Sickness Unto Death Part VIII: No One Dies From the Lack of Health Care? ~ By John MacWillie, Ph.D.

Murphys, CA...On May 7, 2017, Congressman Raul Labrador (R-ID) spoke at a town hall meeting with his constituents. He exemplifies the chutzpah of many in Congress: "No one dies because they don't have access to health care". Then there is the case of Chris Collins (R-NY). Just after the House of Representatives voted to "repeal" Obamacare and potentially cause tens of millions of Americans to lose their healthcare coverage, Collins was interviewed by CNN's Wolf Blitzer. Collins, who voted to "repeal", acknowledged he never read the bill upon which he voted. It brings to mind Aldous Huxley's dictum, "Facts do not cease to exist because they are ignored." (1926).

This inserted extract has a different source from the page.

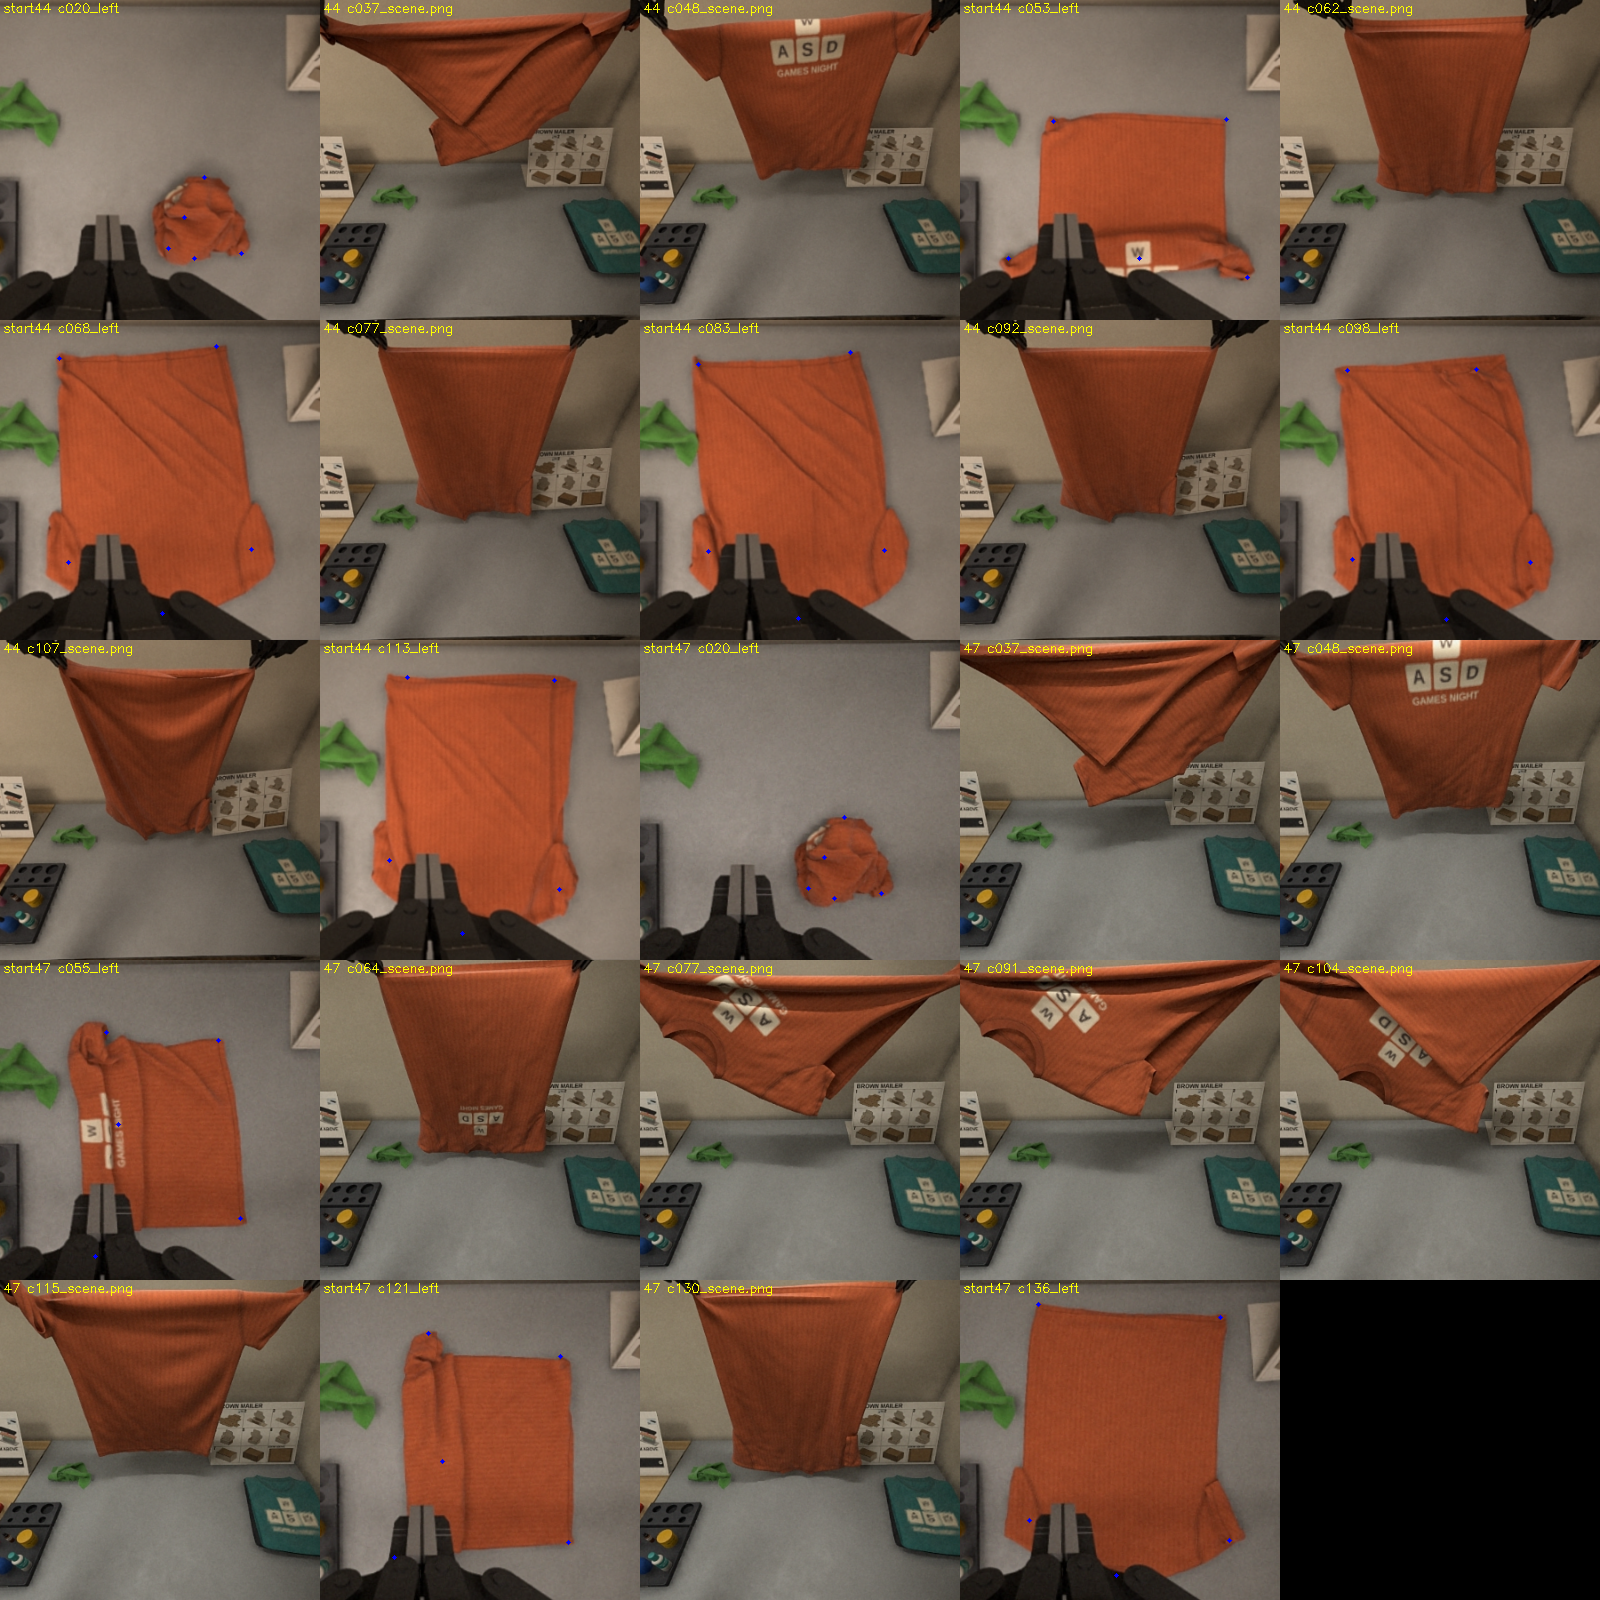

This is a series of eight articles on a single theme to be released once a week.  Copyright license granted under  



Over the past seven weeks, this series has offered an overview of the state of healthcare in America. In this last article, I summarize some of the key observations from this series and a few of the more important implications:
  • We all want good healthcare.
    • We are all fragile organisms that are going to die, but we are self-conscious organisms that want to live.
    • There are thousands upon thousands of pathogens that can kill us, millions of possible genetic mutations that can do us grave harm, and even more accidents that could do either.
    • Good healthcare gives us the substantial possibility of improving our odds of living longer.
  • Access to quality healthcare is critical.
    • Emergency rooms and doctor's offices have more than 200 million visits a year.
    • There are 900,000 beds in hospitals for individuals that need more than an emergency room.
    • More than 38 percent of Americans will be diagnosed with cancer sometime in their lifetime. (National Cancer Institute).
    • Cardiovascular disease kills 800,000 persons a year and another 92 million are at risk or are recovering from a stroke. (American Heart Association).
  • Healthcare is crucial to our economy.
    • Healthcare is the largest sector of our economy and accounts for 19% of our Gross Domestic Product.
    • It generates nearly twice as much revenue ($4.6 trillion) as all manufacturing ($2.4 trillion).
    • More than 12 million Americans are employed in healthcare, or 10% of the entire U.S. workforce.
  • Healthcare delivery is complicated.
    • There are 900,000 doctors and surgeons organized into nearly 230,000 practices. Increasingly doctors are joining hospital (e.g., Stanford) or not-for-profit practices (e.g., Sutter). The complexities of multiple insurance and payment systems, regulatory reporting, and increasing specialization and technology, doctors are finding it advantageous to "go corporate".
    • There are 5,500 hospitals in the U.S. and over half belong to a health system network. For example, Dignity Health runs 39 hospitals, while Adventist Health operates 20 hospitals. Moreover, the number of independent hospitals is declining dramatically as the result of merger, acquisitions, and bankruptcies.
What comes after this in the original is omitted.